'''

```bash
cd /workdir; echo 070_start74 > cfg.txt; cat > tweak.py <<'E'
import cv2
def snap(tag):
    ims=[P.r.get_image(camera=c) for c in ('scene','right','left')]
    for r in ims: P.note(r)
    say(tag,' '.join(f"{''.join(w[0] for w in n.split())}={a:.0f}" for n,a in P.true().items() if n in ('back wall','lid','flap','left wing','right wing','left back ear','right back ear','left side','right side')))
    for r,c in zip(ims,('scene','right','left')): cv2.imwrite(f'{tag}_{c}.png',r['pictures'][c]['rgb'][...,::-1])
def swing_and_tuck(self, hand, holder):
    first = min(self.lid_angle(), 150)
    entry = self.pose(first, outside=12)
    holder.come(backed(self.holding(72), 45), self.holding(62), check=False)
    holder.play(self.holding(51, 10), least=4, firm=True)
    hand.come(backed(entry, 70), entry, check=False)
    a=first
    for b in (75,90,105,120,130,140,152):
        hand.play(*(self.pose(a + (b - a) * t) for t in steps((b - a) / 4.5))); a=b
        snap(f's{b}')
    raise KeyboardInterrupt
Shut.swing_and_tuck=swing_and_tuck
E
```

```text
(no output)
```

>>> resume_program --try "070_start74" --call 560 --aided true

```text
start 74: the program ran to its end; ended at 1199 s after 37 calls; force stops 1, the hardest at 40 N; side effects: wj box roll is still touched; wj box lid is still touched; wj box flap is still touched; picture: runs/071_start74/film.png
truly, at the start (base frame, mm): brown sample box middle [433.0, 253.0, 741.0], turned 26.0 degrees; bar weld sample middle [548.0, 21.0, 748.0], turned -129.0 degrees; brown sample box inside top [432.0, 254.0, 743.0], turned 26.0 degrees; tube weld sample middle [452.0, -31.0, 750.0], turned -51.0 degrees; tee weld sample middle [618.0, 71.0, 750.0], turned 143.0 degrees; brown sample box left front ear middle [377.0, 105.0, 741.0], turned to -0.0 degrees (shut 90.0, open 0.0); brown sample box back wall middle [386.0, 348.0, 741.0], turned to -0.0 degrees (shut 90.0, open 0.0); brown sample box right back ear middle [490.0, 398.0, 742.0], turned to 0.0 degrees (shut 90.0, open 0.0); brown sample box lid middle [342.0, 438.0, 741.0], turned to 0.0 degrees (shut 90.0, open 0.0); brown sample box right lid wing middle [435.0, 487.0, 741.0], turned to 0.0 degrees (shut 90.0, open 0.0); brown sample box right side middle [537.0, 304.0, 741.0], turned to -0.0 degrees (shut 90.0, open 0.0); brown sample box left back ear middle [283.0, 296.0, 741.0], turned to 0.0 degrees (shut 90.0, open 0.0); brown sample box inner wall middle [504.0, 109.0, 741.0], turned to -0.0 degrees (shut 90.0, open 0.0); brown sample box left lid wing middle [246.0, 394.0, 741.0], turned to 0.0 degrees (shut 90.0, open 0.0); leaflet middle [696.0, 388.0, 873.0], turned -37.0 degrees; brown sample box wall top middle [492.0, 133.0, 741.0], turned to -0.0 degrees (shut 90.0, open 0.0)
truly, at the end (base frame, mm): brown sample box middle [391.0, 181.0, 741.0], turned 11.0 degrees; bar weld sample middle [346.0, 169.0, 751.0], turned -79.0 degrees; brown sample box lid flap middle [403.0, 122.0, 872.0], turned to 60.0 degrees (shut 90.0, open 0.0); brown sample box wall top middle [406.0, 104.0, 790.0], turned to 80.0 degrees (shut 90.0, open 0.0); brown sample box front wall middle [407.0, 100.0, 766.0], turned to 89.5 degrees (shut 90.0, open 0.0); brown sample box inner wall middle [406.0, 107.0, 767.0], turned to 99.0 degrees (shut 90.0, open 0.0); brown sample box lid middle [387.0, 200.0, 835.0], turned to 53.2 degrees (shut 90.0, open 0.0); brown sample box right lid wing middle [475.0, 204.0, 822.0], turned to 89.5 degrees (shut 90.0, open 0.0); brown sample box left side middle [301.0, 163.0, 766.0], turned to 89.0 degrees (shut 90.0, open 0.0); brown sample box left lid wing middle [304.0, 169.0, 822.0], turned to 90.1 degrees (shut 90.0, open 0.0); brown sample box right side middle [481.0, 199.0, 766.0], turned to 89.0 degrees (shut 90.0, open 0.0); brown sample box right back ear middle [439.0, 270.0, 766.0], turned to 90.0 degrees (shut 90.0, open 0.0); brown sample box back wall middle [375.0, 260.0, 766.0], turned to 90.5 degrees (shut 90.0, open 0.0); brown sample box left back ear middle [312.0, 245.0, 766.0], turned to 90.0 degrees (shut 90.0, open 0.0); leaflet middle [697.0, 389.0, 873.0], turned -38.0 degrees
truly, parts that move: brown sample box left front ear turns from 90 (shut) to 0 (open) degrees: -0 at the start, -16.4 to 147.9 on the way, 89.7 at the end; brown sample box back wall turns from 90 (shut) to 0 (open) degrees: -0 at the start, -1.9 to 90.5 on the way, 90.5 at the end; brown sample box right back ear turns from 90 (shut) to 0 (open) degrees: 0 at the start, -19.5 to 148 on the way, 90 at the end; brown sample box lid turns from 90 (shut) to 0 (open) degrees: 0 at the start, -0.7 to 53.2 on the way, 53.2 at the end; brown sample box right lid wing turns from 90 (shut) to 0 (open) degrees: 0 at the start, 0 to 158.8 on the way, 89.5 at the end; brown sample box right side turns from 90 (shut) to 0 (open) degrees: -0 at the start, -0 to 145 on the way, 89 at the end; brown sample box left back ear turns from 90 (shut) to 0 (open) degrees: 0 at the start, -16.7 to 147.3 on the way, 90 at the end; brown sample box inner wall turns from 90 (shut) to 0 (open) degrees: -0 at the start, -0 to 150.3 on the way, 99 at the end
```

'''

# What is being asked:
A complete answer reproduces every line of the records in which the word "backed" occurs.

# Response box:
    holder.come(backed(self.holding(72), 45), self.holding(62), check=False)
    hand.come(backed(entry, 70), entry, check=False)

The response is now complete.